New Jersey State AFL-CIO mourns the loss of Justice Ginsburg

New Jersey State AFL-CIO mourns the loss of Justice Ginsburg

The New Jersey State AFL-CIO mourns the passing of U.S. Supreme Court Associate Justice Ruth Bader Ginsburg, a champion for civil rights, women’s rights and workers’ rights.

“Justice Ginsburg always sided with organized labor, even when the conservative-leaning court ruled against unions in cases like Janus v. AFSCME,” New Jersey State AFL-CIO President Charles Wowkanech said. “Her dissenting opinions that upheld the right to organize, to collectively bargain, and to stop America’s return to ‘yellow dog’ hiring practices and so-called ‘right-to-work’ were passionate and well-reasoned. Her loss is huge.”

Even when in the minority on the Supreme Court, Justice Ginsburg’s fierce dissents provoked action on behalf of all who labor. Her opinion in the Ledbetter v. Goodyear case, for example, led to the Lilly Ledbetter Fair Pay Act.
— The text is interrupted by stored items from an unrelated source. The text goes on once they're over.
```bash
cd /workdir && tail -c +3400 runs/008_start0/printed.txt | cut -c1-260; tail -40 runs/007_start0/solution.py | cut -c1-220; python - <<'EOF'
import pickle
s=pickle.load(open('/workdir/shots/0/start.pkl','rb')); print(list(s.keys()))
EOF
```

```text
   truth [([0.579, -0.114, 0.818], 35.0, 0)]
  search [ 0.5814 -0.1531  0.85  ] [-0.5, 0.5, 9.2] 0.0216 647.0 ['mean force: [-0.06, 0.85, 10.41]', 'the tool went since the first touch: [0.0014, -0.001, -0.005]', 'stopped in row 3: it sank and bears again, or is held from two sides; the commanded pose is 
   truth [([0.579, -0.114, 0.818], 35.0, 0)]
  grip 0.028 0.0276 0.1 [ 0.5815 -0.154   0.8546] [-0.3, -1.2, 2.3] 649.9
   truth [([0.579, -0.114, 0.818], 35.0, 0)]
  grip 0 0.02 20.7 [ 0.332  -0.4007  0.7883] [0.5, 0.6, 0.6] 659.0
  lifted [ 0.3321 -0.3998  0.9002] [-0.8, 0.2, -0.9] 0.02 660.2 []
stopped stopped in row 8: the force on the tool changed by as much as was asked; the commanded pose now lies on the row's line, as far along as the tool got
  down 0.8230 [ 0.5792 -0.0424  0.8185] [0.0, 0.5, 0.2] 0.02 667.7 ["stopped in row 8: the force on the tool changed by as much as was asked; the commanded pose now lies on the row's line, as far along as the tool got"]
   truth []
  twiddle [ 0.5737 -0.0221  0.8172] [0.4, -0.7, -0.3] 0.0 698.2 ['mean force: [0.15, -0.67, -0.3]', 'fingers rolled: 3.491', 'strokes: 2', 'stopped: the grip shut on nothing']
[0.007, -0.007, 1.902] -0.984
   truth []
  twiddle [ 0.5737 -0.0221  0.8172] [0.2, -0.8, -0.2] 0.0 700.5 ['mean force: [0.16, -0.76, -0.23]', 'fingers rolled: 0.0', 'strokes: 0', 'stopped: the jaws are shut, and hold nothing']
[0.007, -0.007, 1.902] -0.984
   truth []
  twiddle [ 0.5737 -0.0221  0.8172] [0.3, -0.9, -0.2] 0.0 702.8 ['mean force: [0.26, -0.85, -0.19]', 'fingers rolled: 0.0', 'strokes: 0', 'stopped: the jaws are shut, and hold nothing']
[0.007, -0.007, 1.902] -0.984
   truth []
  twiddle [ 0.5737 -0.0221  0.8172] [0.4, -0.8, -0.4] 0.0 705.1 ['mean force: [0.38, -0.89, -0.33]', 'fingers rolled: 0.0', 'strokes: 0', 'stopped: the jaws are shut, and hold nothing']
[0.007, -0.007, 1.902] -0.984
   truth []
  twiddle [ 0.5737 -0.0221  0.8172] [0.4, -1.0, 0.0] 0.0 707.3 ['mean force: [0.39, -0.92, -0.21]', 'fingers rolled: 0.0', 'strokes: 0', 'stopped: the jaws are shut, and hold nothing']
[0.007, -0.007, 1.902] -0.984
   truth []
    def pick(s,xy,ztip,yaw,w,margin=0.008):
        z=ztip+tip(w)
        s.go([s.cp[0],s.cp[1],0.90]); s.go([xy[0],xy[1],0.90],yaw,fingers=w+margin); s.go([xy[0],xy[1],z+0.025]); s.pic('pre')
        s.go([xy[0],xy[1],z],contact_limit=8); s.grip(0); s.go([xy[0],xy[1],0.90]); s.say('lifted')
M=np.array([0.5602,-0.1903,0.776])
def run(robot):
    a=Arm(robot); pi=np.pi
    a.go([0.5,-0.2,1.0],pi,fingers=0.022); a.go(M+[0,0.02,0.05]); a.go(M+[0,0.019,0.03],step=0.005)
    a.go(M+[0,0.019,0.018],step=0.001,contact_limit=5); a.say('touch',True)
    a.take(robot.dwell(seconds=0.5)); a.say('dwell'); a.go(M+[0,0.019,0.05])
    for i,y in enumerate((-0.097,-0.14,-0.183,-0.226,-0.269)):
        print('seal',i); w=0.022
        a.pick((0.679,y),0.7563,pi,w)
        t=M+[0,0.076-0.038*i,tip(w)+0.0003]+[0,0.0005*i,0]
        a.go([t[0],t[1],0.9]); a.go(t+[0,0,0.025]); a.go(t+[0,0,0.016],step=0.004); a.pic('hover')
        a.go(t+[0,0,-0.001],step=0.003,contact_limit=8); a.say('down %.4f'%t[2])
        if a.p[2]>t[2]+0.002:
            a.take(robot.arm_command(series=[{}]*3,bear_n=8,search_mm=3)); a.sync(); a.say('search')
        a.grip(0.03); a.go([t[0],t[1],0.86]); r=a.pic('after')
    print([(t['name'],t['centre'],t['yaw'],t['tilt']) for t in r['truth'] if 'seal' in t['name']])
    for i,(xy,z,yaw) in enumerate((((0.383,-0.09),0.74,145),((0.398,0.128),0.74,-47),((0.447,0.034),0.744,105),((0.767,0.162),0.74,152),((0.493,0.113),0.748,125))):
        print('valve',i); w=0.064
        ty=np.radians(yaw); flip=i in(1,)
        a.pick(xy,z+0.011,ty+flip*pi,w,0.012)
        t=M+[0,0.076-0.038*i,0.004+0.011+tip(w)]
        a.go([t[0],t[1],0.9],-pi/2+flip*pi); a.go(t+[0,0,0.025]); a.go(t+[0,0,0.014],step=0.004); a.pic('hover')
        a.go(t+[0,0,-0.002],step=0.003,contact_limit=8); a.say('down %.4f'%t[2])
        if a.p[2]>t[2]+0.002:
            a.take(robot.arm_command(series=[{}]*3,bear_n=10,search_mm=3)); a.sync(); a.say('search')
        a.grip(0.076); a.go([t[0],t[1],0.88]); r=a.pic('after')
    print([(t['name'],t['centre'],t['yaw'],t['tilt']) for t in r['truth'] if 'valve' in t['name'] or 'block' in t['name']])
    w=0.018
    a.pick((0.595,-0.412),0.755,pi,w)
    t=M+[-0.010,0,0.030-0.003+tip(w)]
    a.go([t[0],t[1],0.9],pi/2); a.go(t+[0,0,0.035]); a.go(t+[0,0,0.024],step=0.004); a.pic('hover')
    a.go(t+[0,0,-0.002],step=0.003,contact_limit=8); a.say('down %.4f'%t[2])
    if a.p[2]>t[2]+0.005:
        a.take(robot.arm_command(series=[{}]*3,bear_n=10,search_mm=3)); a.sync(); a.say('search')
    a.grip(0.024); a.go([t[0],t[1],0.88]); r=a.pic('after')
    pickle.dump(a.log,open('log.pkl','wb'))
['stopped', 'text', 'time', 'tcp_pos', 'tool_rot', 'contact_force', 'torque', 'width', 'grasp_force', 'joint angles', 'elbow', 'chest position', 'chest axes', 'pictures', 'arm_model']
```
Justice Ginsburg died Friday, Sept. 18, 2020, at age 87 of metastatic pancreas cancer, which she had battled for years. The Brooklyn native was educated at Cornell, Harvard and Columbia universities, and taught at Rutgers and Columbia.  Her courtroom battles against sex discrimination as the director of the Women’s Rights Project of the American Civil Liberties Union in the 1970s led to constitutional protections against sex discrimination.

“She was a hero to every woman who ever stepped foot in the workplace,” New Jersey State AFL-CIO Secretary-Treasurer Laurel Brennan said. “She was a hero to every union member, woman or man, and she never stopped fighting for what is right and what is fair, right up until the end.”

“On behalf of our union brothers and sisters,” President Wowkanech said, “we ask the president and the Senate to select a judge who stands for working people as much as Justice Ginsburg did.”